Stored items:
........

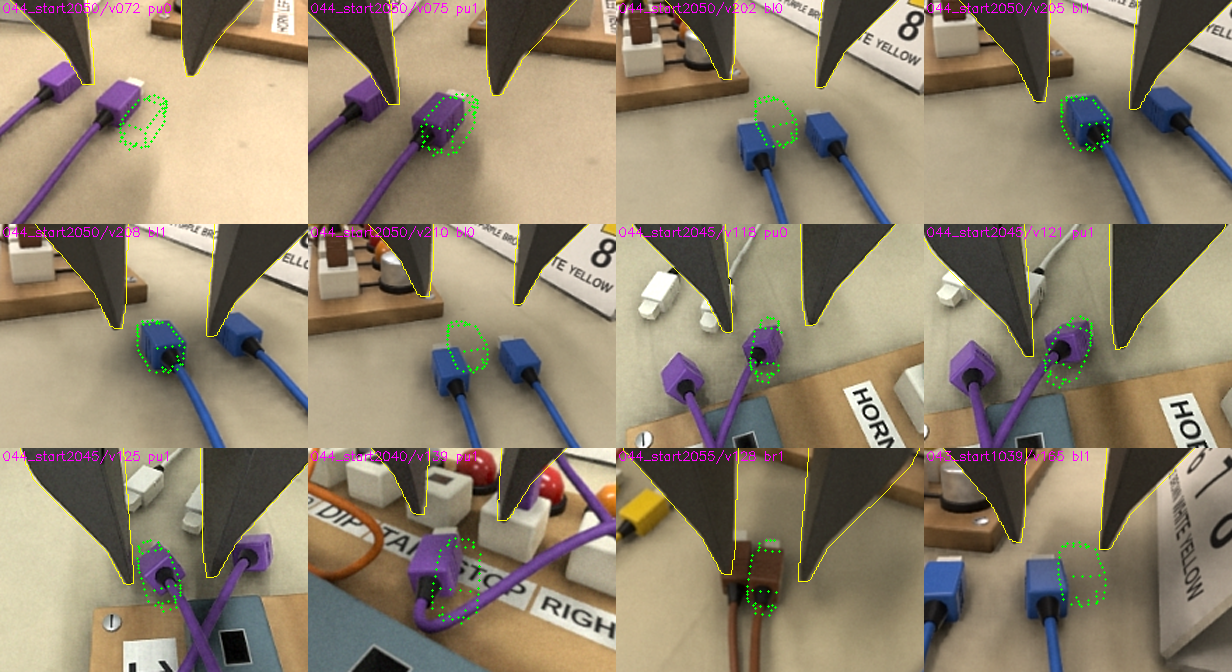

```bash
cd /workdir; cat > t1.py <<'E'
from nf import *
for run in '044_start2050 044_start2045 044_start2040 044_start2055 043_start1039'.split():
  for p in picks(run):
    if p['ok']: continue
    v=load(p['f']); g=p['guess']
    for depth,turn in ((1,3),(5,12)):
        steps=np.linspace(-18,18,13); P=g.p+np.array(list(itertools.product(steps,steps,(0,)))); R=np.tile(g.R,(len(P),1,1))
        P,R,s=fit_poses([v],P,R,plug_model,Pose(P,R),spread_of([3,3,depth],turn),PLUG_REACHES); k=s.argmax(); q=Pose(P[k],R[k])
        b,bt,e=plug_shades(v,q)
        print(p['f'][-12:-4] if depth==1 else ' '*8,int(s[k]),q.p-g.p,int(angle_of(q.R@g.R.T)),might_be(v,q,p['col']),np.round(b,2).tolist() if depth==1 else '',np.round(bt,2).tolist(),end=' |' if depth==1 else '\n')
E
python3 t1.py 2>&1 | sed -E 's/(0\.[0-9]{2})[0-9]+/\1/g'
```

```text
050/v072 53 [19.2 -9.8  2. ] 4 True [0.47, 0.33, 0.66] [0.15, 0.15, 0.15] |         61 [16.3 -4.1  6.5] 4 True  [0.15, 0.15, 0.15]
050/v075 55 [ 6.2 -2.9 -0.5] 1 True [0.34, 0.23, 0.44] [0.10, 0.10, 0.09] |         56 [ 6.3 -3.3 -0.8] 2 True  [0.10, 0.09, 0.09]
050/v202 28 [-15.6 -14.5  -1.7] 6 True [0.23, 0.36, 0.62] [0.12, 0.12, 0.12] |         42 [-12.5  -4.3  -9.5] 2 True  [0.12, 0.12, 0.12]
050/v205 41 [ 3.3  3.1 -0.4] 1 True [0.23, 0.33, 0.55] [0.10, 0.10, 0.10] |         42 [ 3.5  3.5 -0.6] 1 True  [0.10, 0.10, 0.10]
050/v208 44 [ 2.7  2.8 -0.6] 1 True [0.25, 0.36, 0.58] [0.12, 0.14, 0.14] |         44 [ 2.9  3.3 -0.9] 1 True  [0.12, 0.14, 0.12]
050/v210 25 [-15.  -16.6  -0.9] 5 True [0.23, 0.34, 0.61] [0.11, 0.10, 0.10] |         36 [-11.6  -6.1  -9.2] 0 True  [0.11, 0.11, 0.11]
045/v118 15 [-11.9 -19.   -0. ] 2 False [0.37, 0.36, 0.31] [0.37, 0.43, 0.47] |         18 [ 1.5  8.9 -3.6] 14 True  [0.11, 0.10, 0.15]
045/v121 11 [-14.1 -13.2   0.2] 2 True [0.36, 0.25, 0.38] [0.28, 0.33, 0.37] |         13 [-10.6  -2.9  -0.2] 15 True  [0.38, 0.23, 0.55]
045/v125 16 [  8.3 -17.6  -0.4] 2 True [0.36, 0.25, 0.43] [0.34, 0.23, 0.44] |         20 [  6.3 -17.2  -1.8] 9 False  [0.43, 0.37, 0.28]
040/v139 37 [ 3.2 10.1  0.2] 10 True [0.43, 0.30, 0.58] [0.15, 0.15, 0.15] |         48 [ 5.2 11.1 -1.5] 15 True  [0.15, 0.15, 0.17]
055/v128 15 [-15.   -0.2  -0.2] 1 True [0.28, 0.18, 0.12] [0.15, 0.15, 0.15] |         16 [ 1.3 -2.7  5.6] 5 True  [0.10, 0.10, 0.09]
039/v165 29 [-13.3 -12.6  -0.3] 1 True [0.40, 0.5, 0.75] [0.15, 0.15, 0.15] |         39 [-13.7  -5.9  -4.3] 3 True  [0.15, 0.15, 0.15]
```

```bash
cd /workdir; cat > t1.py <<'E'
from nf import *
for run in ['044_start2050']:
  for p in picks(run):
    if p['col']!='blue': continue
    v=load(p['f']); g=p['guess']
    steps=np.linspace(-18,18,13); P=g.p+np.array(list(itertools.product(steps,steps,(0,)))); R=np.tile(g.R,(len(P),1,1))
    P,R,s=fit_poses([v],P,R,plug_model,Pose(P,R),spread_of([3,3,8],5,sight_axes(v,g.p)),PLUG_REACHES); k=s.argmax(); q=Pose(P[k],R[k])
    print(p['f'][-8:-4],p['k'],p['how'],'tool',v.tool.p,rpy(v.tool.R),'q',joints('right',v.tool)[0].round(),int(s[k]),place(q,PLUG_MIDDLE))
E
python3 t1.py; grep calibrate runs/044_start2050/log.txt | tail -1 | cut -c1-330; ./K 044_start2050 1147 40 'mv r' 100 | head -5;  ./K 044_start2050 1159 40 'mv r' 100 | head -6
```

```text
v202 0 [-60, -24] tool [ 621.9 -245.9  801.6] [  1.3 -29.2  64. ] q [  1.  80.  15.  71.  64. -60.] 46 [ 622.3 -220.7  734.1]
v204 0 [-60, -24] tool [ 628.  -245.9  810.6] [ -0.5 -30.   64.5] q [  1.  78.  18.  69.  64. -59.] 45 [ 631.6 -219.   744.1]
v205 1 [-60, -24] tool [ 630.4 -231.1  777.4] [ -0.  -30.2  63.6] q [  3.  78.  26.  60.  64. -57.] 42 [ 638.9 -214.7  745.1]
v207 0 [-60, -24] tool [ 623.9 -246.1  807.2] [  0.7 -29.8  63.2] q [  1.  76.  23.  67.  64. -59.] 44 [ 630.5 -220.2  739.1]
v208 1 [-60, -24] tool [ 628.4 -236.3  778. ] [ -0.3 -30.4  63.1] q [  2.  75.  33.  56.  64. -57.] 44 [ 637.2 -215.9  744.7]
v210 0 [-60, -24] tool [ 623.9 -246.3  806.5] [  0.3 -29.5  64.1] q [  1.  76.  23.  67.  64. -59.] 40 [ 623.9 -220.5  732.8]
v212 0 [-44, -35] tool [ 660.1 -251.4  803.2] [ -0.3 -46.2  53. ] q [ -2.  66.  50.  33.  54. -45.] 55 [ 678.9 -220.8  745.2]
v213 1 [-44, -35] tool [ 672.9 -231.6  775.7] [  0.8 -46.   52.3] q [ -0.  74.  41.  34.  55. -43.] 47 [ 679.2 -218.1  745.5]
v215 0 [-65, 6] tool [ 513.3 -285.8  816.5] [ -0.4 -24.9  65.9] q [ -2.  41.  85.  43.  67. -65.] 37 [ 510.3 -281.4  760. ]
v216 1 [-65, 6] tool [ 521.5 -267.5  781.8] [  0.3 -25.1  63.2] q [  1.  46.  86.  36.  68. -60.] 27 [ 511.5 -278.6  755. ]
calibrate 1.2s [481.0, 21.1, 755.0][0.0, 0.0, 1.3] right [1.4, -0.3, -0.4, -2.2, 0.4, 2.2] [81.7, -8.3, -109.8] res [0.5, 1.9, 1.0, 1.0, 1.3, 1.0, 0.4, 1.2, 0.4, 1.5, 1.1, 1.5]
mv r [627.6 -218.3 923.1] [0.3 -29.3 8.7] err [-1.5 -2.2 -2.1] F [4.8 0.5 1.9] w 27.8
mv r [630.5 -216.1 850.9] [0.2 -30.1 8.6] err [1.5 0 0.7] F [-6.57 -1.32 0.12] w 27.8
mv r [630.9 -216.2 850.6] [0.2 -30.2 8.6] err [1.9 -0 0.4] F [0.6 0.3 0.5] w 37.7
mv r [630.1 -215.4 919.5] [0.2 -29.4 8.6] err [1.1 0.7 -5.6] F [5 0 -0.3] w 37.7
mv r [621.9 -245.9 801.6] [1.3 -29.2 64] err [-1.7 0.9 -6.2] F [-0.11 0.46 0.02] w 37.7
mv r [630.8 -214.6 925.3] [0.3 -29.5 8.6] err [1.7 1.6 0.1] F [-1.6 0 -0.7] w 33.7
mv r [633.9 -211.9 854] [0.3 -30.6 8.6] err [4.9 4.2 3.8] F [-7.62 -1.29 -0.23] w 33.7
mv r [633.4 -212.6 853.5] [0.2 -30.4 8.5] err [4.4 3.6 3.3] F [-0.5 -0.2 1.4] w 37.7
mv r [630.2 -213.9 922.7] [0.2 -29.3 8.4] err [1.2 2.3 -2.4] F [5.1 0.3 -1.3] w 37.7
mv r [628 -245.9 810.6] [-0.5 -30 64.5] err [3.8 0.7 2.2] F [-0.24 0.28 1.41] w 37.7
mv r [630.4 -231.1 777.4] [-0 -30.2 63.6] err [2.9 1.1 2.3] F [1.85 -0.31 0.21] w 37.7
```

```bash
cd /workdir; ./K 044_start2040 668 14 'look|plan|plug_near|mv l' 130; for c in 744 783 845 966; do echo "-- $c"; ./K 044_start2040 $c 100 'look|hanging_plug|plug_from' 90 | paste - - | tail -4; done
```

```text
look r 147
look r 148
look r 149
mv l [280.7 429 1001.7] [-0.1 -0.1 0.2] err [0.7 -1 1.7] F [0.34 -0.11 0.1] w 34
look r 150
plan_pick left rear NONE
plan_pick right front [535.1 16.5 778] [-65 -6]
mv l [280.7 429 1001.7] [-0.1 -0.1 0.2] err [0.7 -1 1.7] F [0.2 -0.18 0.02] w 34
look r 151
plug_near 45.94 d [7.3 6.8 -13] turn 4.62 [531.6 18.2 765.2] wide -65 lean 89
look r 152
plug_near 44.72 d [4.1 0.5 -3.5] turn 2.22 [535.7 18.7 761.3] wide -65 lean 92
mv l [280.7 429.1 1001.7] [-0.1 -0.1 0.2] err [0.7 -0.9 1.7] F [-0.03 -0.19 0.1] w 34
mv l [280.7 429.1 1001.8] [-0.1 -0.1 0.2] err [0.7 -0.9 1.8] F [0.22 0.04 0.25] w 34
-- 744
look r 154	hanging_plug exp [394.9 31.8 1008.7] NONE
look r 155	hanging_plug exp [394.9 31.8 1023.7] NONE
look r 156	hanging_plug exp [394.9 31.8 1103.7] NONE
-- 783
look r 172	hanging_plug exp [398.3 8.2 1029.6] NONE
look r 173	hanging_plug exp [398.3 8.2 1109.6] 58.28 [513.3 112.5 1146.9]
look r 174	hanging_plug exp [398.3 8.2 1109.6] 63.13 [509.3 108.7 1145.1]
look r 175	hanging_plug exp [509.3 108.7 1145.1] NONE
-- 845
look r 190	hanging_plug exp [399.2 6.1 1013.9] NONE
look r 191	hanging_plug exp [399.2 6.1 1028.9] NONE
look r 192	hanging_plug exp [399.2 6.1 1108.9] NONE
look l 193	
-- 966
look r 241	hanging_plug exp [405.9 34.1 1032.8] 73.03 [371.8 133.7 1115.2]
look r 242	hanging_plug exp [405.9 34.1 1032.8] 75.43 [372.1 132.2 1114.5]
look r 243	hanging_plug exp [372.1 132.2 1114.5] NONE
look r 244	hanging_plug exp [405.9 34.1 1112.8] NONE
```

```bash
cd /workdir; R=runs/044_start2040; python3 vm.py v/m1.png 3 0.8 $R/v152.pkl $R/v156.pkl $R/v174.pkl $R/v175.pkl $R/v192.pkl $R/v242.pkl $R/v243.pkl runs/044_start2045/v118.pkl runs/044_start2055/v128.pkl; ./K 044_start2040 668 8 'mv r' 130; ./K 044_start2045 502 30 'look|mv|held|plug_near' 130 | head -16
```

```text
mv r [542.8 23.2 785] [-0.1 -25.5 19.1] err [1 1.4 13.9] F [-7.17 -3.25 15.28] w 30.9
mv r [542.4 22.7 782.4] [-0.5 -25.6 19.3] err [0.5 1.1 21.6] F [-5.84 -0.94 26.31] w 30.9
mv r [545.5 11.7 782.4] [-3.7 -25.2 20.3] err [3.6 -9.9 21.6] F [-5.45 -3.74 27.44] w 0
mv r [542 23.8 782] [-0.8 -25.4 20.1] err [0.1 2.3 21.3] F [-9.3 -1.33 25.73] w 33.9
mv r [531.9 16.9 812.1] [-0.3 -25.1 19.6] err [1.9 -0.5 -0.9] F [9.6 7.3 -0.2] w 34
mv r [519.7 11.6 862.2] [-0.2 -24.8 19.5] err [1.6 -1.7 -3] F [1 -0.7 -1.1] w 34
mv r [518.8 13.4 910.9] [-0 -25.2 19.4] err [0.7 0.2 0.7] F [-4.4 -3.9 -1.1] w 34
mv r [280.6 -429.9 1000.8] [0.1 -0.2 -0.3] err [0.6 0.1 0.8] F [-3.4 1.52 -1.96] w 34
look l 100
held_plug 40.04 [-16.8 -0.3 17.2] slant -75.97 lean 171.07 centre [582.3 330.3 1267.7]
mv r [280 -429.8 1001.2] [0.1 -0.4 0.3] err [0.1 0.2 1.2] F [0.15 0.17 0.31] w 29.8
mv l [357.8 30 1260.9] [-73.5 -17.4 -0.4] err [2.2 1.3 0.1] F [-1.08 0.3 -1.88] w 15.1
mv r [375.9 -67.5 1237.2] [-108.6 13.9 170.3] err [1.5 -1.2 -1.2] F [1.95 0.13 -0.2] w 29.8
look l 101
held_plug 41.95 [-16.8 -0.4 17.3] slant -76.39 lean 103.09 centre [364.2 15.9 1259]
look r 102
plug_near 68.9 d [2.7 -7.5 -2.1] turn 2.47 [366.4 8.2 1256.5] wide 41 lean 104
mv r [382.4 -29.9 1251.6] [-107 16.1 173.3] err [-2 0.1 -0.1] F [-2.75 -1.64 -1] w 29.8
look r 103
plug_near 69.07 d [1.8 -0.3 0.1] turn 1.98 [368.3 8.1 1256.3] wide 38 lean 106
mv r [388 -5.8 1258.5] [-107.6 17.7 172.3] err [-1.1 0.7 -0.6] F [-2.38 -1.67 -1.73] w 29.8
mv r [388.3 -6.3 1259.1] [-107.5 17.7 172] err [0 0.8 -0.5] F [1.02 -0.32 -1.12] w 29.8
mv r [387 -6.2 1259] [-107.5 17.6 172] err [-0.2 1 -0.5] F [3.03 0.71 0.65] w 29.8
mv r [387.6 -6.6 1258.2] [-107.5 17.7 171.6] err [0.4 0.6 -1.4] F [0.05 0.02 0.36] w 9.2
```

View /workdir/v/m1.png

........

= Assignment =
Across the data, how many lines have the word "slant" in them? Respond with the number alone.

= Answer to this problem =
2